Cecilia and John-Paul sat side by side watching Polly’s closed eyelids flutter and smooth, flutter and smooth, as if they were tracking the progress of her dreams.
Cecilia held on to Polly’s left hand; she could feel the tears sliding down her face and dripping off her chin, but she ignored them. She remembered sitting with John-Paul at another hospital, at the dawn of another autumn day, after two hours of intense labour (Cecilia gave birth efficiently; a little too efficiently with their third daughter). She and John-Paul were counting Polly’s fingers and toes, as they’d done with Isabel and Esther, a ritual like opening and inspecting a marvellous, magical gift.
Now their eyes kept returning to the space where Polly’s right arm should have been. It was an anomaly, an oddness, an optical discrepancy. From now on it wouldn’t be her beauty that would cause people to stare at her in shopping centres.
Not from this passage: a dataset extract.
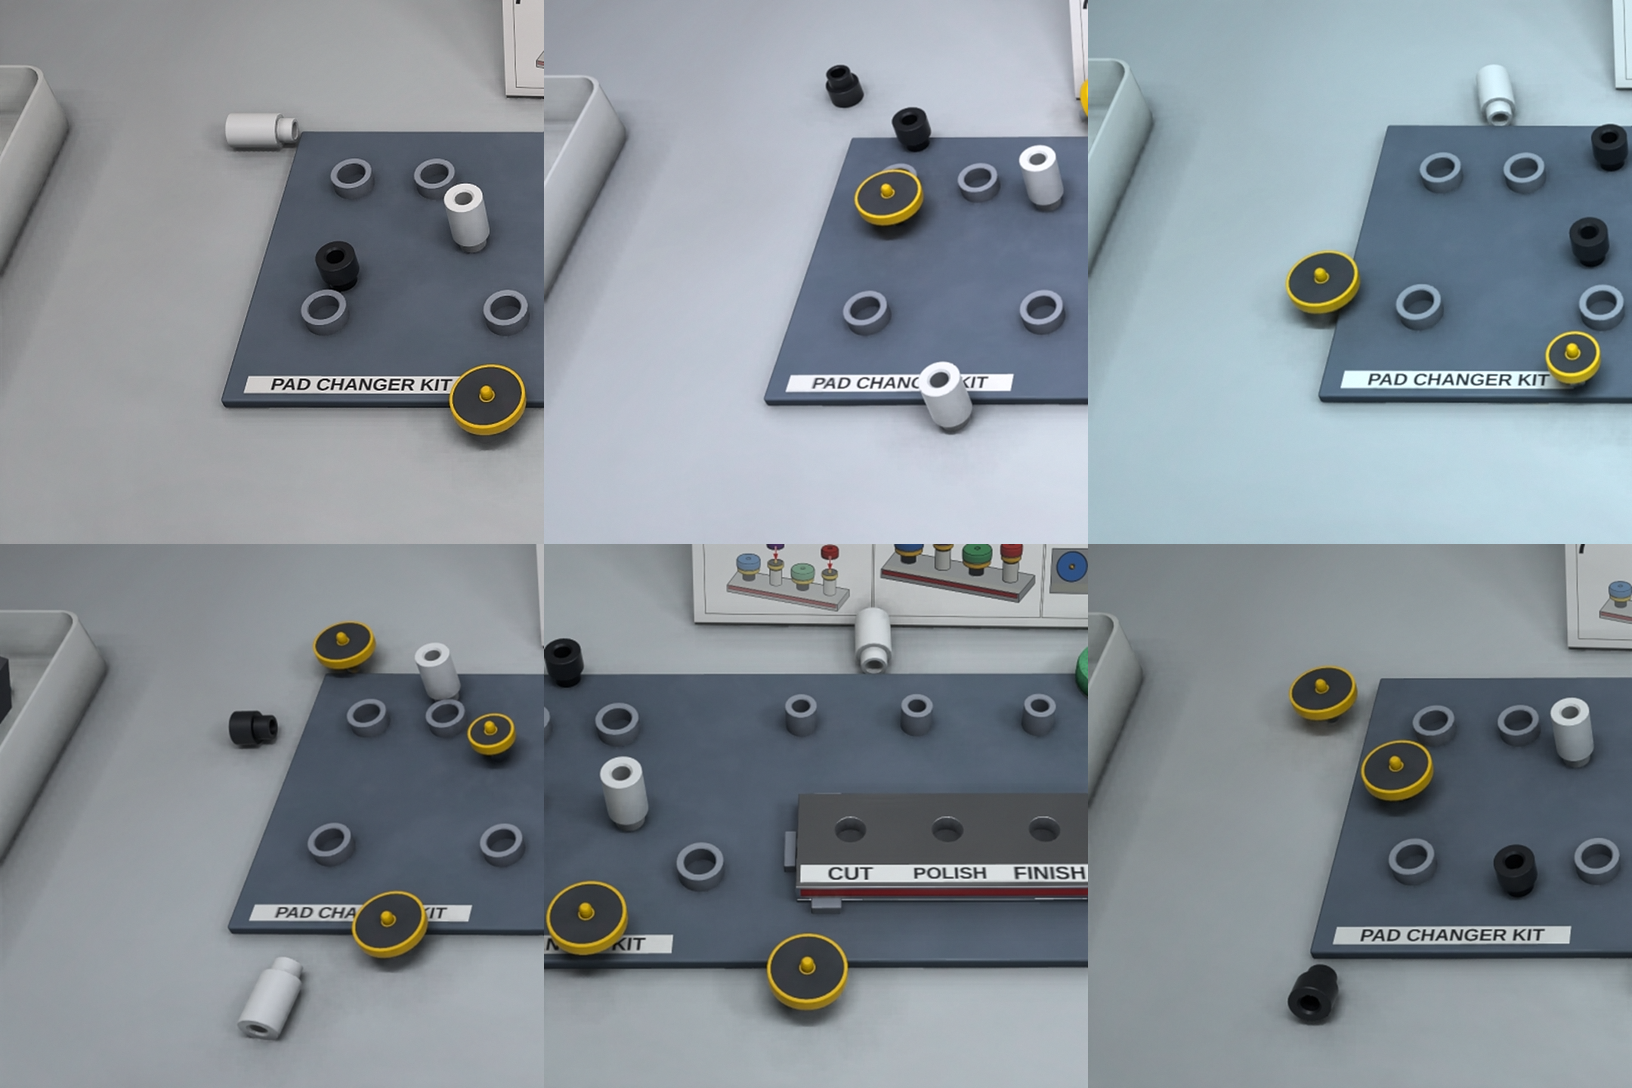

Cecilia let the tears slide on and on. She needed to get all her crying out of the way, because she was determined that Polly would never see her shed a tear. Cecilia was about to step into a new life, her life as an amputee’s mother. Even as she cried, she could feel her muscles tensing in readiness, as if she was an athlete about to begin a marathon. Soon she would be fluent in a new language of stumps and prostheses and God knows what else. She’d move heaven and earth and bake muffins and pay fraudulent compliments to get the best results for her daughter. No one was better qualified than Cecilia for this role.
But was Polly qualified? That was the question. Was any six year old qualified? Did she have the strength of character to live with this sort of injury in a world that put such value on a woman’s looks? She’s still beautiful, thought Cecilia furiously, as if someone had denied it.
‘She’s tough,’ she said to John-Paul. ‘Remember that day at the pool when she wanted to prove she could swim as far as Esther?’
She thought of Polly’s arms slicing through sunlit chlorinated blue water.